Science & Technology
Nobel Prize for Chemistry 2020
- 08 Oct 2020
- 5 min read
Why in News
Recently, Emmanuelle Charpentier of France and Jennifer A Doudna of the USA have been awarded the 2020 Nobel Prize in Chemistry for developing CRISPR/Cas9 genetic scissors, one of gene technology’s sharpest tools.
- It is for the first time a Nobel science prize has gone to a women-only team.
- Nobel Prize for Medicine/Physiology, 2020: To Harvey J Alter and Charles M Rice from the USA and Michael Houghton from the UK for the discovery of the Hepatitis C Virus.
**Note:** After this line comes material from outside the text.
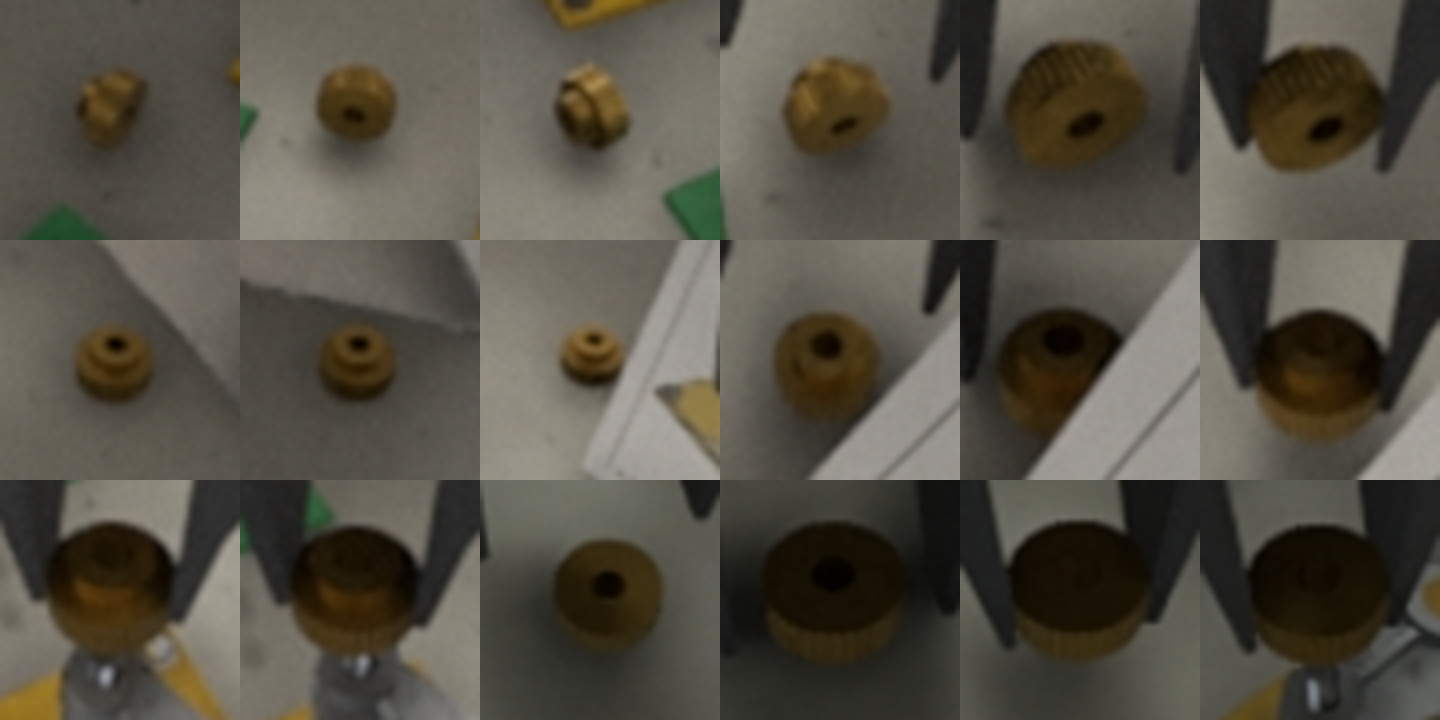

- Nobel Prize in Physics 2020: To three astrophysicists Roger Penrose from the UK, Reinhard Genzel from Germany, and Andrea Ghez from the USA for discoveries related to blackholes.
Key Points
- The CRISPR/Cas9 genetic scissors can be used to change the deoxyribonucleic acid (DNA) of animals, plants and microorganisms with extremely high precision.
- The CRISPR/Cas9 tool has already contributed to significant gains in crop resilience, altering their genetic code to better withstand drought and pests.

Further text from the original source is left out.